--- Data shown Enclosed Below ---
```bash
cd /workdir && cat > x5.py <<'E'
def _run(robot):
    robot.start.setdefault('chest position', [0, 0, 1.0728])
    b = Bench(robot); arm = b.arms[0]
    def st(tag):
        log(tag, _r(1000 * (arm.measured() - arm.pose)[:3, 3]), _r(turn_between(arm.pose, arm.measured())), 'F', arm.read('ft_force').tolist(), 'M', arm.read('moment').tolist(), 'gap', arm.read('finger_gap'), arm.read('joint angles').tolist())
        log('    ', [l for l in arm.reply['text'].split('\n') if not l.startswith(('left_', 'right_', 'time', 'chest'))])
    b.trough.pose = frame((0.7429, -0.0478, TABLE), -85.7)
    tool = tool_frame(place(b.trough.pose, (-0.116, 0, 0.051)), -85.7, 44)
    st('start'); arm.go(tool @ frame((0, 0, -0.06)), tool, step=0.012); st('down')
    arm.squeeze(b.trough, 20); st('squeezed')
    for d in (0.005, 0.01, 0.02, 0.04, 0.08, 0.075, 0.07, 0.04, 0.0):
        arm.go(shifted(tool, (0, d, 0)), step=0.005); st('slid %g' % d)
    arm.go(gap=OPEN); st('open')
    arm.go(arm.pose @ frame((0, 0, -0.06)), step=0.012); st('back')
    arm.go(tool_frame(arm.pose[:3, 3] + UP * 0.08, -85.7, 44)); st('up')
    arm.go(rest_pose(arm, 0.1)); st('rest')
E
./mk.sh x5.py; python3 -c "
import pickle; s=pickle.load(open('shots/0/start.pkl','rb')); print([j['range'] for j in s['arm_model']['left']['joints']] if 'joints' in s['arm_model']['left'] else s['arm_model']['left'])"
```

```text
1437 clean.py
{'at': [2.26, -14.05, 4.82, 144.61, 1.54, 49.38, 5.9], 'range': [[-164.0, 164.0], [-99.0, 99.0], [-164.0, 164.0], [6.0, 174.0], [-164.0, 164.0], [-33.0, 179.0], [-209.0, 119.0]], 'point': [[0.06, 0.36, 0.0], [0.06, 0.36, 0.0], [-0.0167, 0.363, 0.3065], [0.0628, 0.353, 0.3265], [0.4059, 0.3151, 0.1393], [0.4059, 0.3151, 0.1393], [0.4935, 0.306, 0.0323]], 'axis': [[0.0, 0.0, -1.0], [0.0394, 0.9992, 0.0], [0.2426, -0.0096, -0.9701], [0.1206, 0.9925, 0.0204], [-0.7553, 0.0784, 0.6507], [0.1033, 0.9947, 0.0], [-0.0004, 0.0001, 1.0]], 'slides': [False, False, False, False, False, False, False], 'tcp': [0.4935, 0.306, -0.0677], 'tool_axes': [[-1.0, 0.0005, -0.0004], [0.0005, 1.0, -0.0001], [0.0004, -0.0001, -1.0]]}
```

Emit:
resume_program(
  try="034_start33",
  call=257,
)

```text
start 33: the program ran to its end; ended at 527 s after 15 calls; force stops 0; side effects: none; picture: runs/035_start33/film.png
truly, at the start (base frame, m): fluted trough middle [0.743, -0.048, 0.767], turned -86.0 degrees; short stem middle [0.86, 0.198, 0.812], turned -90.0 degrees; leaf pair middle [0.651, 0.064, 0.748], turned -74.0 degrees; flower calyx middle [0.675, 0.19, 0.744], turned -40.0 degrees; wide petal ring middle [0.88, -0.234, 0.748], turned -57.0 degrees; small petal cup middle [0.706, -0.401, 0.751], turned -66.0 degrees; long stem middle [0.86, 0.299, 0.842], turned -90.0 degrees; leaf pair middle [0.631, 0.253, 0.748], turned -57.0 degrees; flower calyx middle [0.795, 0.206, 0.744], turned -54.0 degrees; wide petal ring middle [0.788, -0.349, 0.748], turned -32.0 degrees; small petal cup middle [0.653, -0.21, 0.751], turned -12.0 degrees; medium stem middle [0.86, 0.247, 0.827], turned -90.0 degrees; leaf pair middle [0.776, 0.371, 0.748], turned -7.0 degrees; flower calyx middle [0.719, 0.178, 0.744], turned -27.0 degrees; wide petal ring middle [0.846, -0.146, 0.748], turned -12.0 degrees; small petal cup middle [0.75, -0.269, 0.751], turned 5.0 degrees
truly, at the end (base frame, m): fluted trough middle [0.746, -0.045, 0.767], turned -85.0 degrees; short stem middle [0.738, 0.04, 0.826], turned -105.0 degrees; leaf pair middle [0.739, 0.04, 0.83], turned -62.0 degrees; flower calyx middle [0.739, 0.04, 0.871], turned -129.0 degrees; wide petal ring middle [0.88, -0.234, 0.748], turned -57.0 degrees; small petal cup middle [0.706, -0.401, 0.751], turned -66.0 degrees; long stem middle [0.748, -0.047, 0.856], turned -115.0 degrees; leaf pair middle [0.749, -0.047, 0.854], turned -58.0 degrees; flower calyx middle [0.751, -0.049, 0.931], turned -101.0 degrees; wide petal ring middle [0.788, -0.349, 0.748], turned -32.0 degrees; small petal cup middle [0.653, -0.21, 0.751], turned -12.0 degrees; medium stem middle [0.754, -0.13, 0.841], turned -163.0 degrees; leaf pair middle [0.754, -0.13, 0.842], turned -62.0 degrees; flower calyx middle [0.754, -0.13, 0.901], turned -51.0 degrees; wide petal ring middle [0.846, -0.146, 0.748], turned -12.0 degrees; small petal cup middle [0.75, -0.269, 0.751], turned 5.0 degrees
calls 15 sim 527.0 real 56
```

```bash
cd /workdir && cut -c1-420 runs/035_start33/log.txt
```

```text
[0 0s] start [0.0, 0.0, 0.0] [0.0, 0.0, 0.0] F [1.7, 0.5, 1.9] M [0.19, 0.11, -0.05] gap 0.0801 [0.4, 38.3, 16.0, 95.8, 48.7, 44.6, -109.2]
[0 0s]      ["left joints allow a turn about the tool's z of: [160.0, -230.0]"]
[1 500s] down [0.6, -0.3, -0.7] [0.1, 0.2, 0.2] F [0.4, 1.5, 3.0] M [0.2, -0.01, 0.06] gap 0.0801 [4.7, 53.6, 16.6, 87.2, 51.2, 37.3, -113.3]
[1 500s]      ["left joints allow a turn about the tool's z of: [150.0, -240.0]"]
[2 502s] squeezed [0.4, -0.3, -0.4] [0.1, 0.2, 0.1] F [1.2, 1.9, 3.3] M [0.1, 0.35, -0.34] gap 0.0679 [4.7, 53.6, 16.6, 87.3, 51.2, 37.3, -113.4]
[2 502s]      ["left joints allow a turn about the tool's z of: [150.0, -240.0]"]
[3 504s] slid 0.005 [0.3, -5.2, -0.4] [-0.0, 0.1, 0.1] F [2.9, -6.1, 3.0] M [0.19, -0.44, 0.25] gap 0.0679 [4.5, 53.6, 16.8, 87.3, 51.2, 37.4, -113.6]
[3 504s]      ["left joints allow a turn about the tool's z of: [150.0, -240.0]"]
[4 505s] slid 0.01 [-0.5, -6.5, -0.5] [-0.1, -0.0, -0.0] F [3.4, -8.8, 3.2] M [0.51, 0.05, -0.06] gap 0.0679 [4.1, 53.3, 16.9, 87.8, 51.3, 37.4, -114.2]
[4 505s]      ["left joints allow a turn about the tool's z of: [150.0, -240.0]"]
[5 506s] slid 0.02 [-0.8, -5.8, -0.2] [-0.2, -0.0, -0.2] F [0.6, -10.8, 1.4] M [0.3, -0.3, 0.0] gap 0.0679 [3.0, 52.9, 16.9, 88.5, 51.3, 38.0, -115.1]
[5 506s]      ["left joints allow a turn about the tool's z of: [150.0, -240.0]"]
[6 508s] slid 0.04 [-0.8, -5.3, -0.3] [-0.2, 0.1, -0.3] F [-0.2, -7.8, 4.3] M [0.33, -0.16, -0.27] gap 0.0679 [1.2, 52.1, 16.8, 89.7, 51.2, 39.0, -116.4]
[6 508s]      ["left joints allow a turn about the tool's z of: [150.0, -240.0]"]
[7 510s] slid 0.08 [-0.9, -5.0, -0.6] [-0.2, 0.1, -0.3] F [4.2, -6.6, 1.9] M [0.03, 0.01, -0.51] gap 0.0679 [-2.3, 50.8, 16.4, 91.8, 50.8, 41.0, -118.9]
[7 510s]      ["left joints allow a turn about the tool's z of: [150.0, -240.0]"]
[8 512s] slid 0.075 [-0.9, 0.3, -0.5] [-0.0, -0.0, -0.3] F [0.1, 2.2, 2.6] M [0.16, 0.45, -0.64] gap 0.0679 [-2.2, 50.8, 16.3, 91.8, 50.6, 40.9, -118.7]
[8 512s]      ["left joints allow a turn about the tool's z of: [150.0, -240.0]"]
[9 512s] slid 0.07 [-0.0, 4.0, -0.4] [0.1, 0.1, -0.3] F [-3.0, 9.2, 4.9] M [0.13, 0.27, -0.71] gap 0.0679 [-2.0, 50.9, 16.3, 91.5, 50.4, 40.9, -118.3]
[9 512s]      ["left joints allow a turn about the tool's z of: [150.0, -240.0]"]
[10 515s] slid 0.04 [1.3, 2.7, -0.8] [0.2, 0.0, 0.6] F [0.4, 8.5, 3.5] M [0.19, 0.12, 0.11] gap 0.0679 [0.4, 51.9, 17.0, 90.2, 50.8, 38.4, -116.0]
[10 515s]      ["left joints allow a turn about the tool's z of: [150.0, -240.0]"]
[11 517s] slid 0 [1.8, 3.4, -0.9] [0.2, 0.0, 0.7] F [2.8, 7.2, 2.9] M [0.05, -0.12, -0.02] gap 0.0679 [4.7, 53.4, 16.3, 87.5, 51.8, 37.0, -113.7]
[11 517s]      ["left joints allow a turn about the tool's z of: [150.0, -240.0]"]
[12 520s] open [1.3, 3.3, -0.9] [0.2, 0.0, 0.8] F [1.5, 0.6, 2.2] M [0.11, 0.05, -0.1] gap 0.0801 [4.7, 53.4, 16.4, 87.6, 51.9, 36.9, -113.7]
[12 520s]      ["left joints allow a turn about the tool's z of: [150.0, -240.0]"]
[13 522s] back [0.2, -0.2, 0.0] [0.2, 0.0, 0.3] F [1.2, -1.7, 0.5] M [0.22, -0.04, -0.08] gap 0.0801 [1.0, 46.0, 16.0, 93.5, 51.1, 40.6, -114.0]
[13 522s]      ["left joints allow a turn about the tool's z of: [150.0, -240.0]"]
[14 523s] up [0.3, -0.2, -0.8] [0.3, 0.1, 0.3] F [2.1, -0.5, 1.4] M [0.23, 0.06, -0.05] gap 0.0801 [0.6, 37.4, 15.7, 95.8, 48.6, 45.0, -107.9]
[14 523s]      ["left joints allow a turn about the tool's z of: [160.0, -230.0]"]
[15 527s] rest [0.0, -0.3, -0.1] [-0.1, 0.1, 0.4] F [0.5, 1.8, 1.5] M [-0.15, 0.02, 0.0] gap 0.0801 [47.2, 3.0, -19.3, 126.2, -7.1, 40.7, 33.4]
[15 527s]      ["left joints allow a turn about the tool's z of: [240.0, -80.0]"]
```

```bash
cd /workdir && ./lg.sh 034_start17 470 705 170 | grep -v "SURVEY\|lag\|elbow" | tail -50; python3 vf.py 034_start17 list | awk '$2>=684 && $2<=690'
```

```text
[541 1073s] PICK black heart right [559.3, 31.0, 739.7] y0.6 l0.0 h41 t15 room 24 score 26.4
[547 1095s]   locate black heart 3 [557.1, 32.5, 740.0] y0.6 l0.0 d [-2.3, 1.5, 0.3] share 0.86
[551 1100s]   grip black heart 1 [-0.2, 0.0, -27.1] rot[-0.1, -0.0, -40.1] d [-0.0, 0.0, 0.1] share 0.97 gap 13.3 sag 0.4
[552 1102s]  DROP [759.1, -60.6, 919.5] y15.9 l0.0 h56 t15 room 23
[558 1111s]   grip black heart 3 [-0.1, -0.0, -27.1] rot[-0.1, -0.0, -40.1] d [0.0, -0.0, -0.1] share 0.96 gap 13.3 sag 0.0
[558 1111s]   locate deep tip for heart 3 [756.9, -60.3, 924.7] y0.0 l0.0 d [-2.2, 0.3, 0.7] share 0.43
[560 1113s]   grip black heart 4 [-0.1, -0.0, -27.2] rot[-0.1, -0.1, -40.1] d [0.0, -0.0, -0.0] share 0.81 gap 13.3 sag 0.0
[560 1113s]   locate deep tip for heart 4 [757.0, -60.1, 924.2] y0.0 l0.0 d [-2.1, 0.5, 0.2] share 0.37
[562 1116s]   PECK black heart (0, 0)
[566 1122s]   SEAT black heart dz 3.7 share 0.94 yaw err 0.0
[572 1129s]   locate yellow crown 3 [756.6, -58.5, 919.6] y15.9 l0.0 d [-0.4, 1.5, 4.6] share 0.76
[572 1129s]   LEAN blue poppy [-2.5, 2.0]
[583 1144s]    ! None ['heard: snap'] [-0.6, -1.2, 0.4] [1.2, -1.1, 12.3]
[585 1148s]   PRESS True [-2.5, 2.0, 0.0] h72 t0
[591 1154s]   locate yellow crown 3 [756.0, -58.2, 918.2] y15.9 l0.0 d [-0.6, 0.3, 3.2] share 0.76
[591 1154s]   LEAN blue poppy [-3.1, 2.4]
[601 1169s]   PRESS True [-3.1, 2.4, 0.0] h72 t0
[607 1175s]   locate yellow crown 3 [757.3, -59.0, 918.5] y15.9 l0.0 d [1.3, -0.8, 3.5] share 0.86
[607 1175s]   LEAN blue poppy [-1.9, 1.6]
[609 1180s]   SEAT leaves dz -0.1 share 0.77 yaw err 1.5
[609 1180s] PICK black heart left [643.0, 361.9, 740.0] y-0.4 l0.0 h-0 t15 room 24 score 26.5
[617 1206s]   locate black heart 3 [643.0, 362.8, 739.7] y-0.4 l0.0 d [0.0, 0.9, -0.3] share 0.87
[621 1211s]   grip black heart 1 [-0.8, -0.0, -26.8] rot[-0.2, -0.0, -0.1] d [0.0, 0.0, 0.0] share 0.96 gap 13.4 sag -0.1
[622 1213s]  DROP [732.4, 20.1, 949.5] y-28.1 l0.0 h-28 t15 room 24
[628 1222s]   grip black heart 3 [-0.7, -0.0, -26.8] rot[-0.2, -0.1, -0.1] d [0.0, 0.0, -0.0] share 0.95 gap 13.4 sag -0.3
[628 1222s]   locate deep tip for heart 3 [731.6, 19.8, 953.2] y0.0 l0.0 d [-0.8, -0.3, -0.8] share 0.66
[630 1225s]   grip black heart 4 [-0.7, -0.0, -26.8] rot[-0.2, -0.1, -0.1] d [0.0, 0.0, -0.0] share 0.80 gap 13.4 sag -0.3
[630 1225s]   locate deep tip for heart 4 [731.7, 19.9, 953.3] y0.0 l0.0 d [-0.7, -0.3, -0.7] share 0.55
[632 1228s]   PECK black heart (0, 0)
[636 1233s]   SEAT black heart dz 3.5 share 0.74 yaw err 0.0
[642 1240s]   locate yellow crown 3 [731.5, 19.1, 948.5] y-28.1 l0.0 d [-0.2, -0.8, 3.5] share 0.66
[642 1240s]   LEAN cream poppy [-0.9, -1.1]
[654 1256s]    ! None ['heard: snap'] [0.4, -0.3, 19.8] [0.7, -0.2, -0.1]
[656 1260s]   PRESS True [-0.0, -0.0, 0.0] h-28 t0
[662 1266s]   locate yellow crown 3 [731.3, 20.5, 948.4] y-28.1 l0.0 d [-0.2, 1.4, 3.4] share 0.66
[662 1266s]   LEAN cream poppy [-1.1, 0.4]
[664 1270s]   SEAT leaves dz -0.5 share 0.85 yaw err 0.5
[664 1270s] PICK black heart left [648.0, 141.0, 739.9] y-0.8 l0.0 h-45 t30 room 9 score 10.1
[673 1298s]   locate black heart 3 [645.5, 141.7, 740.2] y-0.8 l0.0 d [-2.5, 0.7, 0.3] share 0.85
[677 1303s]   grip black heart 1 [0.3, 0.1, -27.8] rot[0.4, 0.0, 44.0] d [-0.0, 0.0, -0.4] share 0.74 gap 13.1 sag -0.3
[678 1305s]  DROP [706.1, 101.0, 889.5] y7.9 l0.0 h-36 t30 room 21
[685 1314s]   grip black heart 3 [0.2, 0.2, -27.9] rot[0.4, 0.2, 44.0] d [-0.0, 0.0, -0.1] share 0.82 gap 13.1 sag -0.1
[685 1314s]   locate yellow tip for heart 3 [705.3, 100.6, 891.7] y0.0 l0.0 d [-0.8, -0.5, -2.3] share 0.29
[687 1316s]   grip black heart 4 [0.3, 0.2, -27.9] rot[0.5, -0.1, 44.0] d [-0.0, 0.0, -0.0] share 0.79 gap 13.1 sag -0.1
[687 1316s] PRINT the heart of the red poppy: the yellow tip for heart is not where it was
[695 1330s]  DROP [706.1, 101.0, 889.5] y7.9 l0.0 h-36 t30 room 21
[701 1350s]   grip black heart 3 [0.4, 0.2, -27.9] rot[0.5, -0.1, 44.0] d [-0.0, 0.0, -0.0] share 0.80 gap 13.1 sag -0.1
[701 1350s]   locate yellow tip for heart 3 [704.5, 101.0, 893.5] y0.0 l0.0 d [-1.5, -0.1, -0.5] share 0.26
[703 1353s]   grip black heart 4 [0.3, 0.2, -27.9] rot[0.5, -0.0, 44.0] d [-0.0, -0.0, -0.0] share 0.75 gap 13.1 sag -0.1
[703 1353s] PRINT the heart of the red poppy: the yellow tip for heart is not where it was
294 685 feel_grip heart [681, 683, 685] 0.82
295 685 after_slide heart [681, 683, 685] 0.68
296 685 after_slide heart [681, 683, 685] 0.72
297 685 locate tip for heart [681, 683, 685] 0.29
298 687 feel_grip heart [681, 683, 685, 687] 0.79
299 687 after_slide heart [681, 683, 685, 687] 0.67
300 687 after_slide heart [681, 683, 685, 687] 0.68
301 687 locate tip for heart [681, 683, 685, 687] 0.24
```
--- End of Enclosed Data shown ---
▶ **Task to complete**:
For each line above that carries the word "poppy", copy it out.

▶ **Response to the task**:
[572 1129s]   LEAN blue poppy [-2.5, 2.0]
[591 1154s]   LEAN blue poppy [-3.1, 2.4]
[607 1175s]   LEAN blue poppy [-1.9, 1.6]
[642 1240s]   LEAN cream poppy [-0.9, -1.1]
[662 1266s]   LEAN cream poppy [-1.1, 0.4]
[687 1316s] PRINT the heart of the red poppy: the yellow tip for heart is not where it was
[703 1353s] PRINT the heart of the red poppy: the yellow tip for heart is not where it was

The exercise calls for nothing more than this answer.